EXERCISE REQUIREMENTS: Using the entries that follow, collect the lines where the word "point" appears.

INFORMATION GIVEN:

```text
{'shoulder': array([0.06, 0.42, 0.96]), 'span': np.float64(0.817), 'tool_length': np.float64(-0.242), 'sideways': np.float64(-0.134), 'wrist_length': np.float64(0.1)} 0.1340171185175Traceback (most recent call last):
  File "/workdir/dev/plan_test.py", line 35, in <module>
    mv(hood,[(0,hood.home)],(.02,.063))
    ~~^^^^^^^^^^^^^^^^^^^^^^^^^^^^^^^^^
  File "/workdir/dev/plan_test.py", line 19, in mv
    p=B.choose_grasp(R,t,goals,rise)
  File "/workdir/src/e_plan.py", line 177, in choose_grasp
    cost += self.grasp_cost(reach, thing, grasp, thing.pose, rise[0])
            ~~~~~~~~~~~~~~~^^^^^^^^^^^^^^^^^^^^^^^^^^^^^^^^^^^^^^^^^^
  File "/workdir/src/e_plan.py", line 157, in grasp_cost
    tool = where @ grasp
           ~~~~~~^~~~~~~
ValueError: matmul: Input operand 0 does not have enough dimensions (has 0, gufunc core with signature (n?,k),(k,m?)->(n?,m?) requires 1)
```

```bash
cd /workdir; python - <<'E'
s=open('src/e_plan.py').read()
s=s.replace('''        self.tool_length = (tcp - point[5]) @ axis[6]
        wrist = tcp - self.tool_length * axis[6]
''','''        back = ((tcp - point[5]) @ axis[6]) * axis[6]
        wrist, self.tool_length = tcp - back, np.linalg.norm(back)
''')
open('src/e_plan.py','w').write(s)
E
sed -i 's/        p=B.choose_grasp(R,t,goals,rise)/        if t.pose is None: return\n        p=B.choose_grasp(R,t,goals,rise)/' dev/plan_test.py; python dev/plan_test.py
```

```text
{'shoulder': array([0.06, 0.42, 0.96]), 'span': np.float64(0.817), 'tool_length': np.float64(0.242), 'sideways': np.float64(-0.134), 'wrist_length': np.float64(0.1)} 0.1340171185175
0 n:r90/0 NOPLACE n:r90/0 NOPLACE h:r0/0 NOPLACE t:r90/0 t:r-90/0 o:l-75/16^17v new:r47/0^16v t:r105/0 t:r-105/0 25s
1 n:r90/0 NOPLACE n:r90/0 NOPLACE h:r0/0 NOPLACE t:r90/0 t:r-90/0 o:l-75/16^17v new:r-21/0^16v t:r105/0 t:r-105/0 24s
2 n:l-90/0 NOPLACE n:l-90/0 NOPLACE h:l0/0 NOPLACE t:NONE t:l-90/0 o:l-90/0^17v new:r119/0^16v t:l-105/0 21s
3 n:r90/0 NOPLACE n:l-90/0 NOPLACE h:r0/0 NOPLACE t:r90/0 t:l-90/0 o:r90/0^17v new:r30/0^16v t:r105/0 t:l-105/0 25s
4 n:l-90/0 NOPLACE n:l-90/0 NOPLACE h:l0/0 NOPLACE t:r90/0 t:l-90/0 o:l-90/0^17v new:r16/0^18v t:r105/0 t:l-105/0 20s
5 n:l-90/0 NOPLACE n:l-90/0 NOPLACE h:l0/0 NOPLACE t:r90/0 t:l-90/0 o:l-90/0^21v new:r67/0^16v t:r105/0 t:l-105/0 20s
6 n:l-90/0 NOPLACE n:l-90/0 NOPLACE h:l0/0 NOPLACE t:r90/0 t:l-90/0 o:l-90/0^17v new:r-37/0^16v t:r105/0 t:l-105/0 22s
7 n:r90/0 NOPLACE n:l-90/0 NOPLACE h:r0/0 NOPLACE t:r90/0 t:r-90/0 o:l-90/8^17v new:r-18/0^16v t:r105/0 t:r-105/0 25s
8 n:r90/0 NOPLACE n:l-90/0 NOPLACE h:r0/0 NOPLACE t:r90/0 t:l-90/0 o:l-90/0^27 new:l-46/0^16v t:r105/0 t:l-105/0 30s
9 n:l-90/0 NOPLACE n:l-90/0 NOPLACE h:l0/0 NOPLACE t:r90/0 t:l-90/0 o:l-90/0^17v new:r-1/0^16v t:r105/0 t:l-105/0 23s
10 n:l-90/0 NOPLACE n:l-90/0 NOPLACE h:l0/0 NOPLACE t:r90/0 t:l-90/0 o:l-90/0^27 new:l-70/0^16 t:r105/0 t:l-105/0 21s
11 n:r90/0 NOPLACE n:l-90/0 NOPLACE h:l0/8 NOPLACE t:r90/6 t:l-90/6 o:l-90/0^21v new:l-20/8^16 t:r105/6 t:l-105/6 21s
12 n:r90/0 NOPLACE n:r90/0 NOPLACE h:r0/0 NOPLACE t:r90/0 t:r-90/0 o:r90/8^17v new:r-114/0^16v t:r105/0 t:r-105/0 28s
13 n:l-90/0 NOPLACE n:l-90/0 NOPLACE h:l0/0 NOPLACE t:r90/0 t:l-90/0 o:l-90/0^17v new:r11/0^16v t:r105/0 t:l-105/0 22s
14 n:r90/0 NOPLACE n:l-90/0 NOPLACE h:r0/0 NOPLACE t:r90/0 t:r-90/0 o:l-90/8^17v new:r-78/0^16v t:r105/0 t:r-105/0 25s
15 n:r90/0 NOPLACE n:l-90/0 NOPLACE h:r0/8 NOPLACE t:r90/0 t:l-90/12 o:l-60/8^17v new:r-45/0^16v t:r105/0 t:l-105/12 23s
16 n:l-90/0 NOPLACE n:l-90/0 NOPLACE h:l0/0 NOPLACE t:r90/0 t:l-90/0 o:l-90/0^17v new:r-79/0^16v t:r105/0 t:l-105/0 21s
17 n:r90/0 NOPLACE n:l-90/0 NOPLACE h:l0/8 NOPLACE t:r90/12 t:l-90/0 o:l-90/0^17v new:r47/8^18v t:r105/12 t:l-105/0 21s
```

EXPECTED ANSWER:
s=s.replace('''        self.tool_length = (tcp - point[5]) @ axis[6]
''','''        back = ((tcp - point[5]) @ axis[6]) * axis[6]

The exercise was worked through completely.